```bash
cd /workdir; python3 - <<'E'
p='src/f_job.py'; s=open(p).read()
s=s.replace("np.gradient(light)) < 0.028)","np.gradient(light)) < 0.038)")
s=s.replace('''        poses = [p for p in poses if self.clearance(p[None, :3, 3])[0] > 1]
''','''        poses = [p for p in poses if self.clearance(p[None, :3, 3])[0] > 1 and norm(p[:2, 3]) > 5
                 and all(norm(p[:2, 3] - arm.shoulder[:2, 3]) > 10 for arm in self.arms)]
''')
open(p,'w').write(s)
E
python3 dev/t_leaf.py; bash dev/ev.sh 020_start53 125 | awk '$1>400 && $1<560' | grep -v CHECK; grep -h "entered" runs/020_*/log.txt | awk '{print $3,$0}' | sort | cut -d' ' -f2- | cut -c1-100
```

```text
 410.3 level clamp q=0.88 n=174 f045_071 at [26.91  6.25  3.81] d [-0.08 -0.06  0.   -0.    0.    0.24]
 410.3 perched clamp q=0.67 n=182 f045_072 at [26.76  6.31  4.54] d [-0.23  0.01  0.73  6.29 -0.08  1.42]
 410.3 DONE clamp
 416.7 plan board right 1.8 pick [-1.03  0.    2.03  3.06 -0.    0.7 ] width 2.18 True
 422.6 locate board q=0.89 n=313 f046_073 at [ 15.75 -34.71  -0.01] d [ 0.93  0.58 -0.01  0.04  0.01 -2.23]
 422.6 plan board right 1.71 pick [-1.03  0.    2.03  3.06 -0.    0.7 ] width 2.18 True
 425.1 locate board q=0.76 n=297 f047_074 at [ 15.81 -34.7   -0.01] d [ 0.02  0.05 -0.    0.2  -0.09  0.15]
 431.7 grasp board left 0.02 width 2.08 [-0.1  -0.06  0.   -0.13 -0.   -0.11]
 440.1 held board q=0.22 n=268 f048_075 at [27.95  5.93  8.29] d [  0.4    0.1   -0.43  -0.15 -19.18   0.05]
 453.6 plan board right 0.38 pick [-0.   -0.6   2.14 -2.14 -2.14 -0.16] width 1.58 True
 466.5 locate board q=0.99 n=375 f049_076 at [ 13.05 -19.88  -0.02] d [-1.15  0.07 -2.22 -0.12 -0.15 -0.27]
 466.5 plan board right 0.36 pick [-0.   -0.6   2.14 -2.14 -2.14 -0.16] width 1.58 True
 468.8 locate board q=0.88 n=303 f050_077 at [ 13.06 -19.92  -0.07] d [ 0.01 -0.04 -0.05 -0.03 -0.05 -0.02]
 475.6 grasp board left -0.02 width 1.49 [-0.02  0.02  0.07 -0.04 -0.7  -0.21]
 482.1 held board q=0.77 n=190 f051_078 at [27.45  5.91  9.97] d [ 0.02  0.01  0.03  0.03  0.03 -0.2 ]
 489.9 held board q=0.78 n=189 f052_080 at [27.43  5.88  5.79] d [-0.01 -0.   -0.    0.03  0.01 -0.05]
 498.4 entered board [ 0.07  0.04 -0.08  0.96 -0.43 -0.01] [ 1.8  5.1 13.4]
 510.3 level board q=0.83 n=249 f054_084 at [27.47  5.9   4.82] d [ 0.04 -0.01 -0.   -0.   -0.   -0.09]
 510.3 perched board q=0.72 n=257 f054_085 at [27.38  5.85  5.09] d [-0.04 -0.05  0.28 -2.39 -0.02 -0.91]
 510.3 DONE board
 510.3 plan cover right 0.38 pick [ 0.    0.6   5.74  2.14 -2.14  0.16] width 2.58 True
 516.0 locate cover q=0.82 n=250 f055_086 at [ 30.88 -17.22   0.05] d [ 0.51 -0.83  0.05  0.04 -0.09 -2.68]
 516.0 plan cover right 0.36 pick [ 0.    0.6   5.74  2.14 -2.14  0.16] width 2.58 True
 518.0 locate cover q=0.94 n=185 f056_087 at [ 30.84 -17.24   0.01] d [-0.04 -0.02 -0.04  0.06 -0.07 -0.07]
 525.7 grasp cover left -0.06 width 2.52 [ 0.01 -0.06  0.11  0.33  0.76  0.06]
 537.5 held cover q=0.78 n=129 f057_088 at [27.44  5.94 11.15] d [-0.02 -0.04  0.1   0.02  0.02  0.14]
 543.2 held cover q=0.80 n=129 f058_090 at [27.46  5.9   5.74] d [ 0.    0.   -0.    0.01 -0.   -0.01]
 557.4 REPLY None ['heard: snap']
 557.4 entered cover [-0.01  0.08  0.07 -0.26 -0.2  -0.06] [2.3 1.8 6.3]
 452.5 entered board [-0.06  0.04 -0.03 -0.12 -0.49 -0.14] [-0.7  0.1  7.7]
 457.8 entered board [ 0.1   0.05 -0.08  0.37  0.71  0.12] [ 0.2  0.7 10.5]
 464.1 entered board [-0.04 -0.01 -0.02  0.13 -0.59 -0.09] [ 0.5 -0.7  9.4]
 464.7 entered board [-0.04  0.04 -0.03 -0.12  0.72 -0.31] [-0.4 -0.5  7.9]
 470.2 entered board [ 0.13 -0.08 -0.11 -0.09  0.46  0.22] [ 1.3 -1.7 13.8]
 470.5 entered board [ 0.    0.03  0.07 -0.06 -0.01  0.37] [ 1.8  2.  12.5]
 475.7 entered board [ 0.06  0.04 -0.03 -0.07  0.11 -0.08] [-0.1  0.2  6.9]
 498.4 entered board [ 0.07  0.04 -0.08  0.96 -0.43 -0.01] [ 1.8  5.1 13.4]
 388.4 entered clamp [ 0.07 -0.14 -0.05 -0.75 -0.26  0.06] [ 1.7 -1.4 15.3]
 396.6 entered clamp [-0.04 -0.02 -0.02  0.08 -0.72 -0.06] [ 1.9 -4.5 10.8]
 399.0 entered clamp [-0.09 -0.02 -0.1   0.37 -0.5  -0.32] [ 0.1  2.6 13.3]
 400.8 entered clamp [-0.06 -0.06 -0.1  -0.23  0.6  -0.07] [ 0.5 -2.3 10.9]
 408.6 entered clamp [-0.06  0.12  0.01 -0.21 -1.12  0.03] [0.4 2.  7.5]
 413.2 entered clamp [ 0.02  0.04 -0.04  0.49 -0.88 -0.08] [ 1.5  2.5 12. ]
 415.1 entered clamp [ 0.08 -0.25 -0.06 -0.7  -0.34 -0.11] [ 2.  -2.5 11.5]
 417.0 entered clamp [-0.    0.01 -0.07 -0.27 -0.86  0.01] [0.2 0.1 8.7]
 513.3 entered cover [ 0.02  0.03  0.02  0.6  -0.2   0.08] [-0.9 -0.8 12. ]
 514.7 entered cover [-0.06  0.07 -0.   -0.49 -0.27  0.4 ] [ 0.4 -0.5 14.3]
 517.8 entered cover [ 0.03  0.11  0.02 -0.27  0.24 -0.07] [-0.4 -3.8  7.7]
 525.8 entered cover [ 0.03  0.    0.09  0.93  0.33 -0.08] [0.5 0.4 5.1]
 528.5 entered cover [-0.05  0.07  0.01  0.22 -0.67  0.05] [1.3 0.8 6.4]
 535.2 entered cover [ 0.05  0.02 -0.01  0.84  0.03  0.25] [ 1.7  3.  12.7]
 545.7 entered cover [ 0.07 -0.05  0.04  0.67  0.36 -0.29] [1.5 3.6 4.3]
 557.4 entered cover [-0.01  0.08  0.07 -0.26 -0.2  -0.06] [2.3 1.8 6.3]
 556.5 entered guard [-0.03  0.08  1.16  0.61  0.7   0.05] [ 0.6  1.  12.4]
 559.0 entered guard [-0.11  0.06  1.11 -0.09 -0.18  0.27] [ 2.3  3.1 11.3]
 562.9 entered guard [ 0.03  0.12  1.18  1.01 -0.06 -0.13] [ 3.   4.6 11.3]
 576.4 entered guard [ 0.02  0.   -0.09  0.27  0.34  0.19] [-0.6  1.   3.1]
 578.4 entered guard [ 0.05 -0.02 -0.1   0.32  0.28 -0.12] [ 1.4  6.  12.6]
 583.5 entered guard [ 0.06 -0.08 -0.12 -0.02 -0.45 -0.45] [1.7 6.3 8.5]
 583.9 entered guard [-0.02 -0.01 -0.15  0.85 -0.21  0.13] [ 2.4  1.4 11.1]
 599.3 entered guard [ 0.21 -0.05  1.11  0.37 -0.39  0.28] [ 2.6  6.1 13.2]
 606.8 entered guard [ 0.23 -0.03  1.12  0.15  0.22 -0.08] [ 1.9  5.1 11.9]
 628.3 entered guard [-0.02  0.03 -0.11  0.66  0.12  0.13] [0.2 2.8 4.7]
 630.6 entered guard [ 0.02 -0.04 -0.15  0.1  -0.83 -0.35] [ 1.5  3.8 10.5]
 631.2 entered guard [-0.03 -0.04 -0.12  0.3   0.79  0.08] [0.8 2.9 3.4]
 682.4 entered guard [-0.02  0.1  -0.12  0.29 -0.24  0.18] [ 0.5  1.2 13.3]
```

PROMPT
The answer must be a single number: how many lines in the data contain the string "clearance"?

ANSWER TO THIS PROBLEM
2